The Critical AI Seminar series will continue in 2025 and 2026 with another four lectures that critically address Artificial Intelligence (AI) from various perspectives – across different contexts of application and through different lenses of critique. With these lectures we hope to once again bring together scholars from around the world in engaging discussions and further contribute to Critical AI Studies as a continuing ‘field in formation’ (Raley and Rhee, 2023).
The seminars are online, open to everyone. For each seminar, one or two prominent invited speaker(s) are invited to give a talk that engages theoretically or empirically with AI.
The seminar series is organised by Anna Schjøtt Hansen, Dieuwertje Luitse and Tobias Blanke, who are part of the Critical Data & AI Research Group at the University of Amsterdam. It is supported by the University of Amsterdam Research Priority Global Digital Cultures and the Amsterdam School for Cultural Analysis and hosted by Creative Amsterdam (CREATE).
Upcoming seminars
You can find the individual events and how to sign up by clicking on the headlines below.
November 12, 17-18:30 (CEST): Invited talk by Louise Amoore and Alexander Campolo, ‘On reading machine learning‘
One of the strengths of Critical AI studies has been a rapid development of methods for addressing the different social and political objects that encompass AI. We now have outstanding studies of datasets, material infrastructures, ecologies, histories, and the political economy of platforms. Rather than naively “reading” model outputs, they account for their conditions of possibility. These studies cut through words—ideologies ranging from hype to doom—to grasp the interplay of interests, materiality, and power that constitute AI. In this talk, we will reflect on the characteristics of this literature, its distinctive tropes, style, and conventions.
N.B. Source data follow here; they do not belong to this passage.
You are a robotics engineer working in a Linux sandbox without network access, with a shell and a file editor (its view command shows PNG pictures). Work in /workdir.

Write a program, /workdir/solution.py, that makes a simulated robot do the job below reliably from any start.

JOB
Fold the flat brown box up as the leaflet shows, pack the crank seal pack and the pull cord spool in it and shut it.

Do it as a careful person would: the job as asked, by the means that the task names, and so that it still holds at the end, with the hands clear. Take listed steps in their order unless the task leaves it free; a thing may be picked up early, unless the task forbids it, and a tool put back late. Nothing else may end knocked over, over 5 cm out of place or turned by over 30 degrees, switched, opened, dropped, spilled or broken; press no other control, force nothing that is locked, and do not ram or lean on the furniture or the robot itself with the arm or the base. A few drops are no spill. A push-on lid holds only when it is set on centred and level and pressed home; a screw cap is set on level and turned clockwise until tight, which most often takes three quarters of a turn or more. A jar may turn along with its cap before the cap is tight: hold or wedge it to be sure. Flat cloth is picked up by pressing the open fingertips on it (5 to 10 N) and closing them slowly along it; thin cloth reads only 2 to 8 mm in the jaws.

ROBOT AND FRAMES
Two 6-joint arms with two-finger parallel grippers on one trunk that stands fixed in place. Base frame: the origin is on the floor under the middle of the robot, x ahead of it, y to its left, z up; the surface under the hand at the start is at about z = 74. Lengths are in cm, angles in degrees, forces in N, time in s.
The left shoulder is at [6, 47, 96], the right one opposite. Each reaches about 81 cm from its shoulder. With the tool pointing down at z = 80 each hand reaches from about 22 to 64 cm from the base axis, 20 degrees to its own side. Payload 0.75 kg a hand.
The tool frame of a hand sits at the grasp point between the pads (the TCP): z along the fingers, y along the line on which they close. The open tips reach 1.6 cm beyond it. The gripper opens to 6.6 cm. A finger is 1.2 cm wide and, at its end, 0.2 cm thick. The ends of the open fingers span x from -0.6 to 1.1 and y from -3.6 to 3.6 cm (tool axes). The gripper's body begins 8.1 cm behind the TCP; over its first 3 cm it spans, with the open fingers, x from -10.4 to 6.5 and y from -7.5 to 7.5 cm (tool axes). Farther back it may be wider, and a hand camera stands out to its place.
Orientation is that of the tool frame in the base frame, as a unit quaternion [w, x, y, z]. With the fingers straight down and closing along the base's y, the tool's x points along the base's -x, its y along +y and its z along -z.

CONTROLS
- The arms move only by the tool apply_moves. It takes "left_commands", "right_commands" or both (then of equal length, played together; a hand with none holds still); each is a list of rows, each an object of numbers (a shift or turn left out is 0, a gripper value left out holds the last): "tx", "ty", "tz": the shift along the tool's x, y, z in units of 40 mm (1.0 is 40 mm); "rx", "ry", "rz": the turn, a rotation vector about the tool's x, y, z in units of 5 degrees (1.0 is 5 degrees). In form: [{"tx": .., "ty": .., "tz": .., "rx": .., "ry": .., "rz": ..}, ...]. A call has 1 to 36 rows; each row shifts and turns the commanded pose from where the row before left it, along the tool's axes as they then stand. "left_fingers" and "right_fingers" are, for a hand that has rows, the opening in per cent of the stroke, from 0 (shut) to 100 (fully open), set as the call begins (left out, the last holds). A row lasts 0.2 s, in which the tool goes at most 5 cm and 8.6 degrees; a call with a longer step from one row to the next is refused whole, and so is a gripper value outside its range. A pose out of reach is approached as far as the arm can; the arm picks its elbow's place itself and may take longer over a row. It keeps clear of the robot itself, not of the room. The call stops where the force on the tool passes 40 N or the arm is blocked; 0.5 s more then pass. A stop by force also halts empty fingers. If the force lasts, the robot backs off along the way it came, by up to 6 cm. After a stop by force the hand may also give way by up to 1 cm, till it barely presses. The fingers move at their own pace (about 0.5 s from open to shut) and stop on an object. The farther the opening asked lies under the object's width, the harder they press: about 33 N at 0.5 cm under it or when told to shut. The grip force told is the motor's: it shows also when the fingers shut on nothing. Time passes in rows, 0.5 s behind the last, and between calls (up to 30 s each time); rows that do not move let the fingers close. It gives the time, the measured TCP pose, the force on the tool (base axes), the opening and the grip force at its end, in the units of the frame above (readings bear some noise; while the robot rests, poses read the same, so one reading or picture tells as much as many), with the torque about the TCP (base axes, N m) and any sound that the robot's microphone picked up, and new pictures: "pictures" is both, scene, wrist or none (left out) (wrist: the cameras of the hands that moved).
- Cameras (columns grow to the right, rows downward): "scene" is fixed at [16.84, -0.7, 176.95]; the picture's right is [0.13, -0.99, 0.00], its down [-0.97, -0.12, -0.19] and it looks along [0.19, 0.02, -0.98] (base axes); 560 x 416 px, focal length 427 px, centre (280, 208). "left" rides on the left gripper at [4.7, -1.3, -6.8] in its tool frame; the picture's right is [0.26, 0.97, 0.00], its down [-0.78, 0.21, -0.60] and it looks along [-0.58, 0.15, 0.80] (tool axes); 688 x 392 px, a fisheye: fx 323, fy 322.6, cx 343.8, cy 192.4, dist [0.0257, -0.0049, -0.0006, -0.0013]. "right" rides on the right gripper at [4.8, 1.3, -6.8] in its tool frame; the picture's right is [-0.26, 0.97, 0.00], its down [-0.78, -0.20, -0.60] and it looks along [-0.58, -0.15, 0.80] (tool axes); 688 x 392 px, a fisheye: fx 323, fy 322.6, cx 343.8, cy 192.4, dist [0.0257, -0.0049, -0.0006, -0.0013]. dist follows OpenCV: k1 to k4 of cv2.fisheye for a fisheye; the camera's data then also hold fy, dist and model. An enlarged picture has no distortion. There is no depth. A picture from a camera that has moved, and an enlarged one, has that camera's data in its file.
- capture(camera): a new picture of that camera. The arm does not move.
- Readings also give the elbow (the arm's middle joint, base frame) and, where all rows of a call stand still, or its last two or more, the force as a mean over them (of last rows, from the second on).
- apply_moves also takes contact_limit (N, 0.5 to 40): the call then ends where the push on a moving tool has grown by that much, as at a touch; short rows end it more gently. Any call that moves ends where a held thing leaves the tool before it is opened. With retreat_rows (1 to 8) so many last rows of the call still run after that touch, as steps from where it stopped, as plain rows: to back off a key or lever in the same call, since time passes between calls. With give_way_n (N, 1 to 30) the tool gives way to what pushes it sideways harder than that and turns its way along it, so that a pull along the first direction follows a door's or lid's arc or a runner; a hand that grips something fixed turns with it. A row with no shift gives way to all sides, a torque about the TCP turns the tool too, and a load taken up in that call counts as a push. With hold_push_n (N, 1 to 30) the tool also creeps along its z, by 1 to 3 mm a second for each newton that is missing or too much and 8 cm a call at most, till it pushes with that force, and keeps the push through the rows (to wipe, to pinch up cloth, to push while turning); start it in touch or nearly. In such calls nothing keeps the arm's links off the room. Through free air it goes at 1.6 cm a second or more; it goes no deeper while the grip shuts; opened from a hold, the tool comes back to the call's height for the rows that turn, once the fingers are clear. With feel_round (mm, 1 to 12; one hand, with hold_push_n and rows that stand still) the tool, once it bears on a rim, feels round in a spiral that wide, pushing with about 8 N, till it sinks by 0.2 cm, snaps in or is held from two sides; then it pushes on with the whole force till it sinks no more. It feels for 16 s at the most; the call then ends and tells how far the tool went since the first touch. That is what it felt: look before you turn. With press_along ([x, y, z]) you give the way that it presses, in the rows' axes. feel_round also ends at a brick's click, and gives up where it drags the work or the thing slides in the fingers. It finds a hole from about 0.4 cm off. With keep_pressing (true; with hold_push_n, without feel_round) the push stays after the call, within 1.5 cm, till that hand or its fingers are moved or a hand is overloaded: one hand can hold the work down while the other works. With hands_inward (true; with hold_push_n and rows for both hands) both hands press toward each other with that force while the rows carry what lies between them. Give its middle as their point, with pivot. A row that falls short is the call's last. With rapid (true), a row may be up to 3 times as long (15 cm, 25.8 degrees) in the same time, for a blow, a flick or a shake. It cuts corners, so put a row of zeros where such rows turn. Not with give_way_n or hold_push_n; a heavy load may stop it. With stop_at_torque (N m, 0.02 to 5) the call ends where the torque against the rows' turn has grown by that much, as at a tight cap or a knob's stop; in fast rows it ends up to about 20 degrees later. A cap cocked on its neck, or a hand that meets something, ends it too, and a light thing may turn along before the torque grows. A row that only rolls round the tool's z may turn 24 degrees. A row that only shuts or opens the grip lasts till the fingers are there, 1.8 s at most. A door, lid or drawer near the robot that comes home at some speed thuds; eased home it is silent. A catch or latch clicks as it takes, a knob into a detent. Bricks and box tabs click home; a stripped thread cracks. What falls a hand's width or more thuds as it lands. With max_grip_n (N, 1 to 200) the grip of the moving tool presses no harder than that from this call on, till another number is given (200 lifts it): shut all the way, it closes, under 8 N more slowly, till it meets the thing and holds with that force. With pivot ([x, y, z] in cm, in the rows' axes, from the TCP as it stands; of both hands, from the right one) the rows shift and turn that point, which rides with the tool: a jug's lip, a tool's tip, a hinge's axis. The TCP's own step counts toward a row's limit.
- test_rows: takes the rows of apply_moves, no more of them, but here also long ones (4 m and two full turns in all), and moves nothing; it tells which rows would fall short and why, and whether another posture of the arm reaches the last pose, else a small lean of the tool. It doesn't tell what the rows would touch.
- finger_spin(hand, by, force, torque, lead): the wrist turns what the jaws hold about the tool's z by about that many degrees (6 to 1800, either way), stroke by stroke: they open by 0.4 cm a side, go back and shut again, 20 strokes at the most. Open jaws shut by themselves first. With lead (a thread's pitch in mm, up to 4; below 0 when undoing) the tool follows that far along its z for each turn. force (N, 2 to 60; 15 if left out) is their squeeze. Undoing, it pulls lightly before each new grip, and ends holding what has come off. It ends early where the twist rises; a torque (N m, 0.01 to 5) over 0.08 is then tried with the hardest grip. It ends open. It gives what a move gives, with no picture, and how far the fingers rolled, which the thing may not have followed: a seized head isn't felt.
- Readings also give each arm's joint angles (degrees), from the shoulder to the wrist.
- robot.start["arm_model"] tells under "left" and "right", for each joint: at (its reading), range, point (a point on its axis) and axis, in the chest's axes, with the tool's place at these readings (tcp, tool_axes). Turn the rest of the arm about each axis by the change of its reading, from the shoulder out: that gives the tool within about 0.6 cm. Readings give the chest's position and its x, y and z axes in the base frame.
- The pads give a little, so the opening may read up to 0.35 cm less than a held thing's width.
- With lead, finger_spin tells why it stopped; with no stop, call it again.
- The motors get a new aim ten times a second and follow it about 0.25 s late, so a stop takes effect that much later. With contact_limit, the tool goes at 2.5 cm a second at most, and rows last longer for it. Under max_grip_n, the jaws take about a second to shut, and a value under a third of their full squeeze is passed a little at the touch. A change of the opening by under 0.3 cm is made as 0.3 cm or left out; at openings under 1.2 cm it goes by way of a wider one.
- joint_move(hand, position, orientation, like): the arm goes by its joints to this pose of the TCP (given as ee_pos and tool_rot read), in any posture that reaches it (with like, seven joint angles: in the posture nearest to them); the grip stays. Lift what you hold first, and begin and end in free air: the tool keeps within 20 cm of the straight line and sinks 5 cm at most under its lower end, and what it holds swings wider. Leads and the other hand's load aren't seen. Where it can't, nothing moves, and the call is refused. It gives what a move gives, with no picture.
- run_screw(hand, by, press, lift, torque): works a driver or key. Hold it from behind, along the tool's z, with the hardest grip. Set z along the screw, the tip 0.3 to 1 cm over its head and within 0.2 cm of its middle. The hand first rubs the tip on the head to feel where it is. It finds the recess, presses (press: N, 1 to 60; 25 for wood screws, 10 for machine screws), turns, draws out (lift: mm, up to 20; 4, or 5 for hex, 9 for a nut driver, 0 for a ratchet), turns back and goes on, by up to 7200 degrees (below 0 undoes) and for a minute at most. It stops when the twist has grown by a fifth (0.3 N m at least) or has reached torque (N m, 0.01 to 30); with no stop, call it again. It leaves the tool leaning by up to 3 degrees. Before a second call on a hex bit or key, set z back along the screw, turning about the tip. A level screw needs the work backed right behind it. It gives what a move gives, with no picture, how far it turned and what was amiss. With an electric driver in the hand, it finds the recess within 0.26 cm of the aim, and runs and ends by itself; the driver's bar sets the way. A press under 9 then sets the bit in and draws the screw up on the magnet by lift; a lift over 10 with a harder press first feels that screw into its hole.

We then propose critical reading strategies for scholars in the interpretive social sciences and humanities, who, in their own way, face the problem of reading texts for whom they are not the intended audience.
January 13, 17:30-19:00 (CEST): Invited talk by Fabian Offert on ‘Vector Media‘
This talk presents a new history and theory of the vector space in contemporary artificial intelligence systems. I will argue that the inevitable bias of such systems lies not only in what they represent, but in the logic of representation itself. Their internal ideologies are often not directly visible in their generated outputs or even their training data, the focus of almost all existing work. Instead, they emerge from how the model organizes and transforms information within itself. While previous media technologies created new formats or imitated existing ones, deep neural networks instead seek to dissolve prior media into a universal space of commensurability: the vector space. Cultural objects, once specific to a medium, are rendered fungible; commodities in a new neural economy, expressed only in terms of their neural exchange value.
March 18, 17-18:30 (CEST): Invited talk by Helene Ratner and Nanna Thystrup on ‘Ecologies of evaluation’
This talk develops the concept of “evaluation ecologies” to theorize how machine learning (ML) systems are assessed in public sector contexts. Through a conceptual analysis supported by case studies of ML deployments in Danish higher secondary education and Dutch psychiatric clinics, we demonstrate how evaluation practices extend beyond technical assessment to encompass complex negotiations of power, expertise, and accountability. Drawing on theoretical perspectives from Science and Technology Studies (STS) and building upon Halpern and Mitchell’s (2023) work on experimental governance and Amoore’s (2020) analysis of cloud ethics, we advance “evaluation ecologies” as a framework for understanding how ML assessments unfold through multiple, often contradictory registers.
May 20, 12-13:30 (CEST): Invited talk by Thao Phan on ‘Testing-in-the-wild’
This presentation analyses the phenomenon of the AI testbed and practices of “testing-in-the-wild.” It combines historical and sociological approaches to understand how places like Australia have come to be treated as ideal test sites for new AI systems, using commercial drone delivery company Wing Aviation as a case study. It connects the figuration of Australia as a contemporary testbed with histories of the nation as a colonial experiment. I argue that this historical frame has been consistently deployed to justify the treatment of lands and peoples as experimental subjects across a range of domains: techniques of penal management in the nineteenth century, military weapons in the early twentieth century, and AI-driven systems like drone delivery in the twenty-first century. By connecting this history to the present moment, I show how Australia has been variously treated as a test site and Australians as test subjects based on changing imaginaries of the nation and its people, from proxies for whiteness and Empire in the colonial period, to multiculturalism and ethnic diversity in the contemporary era.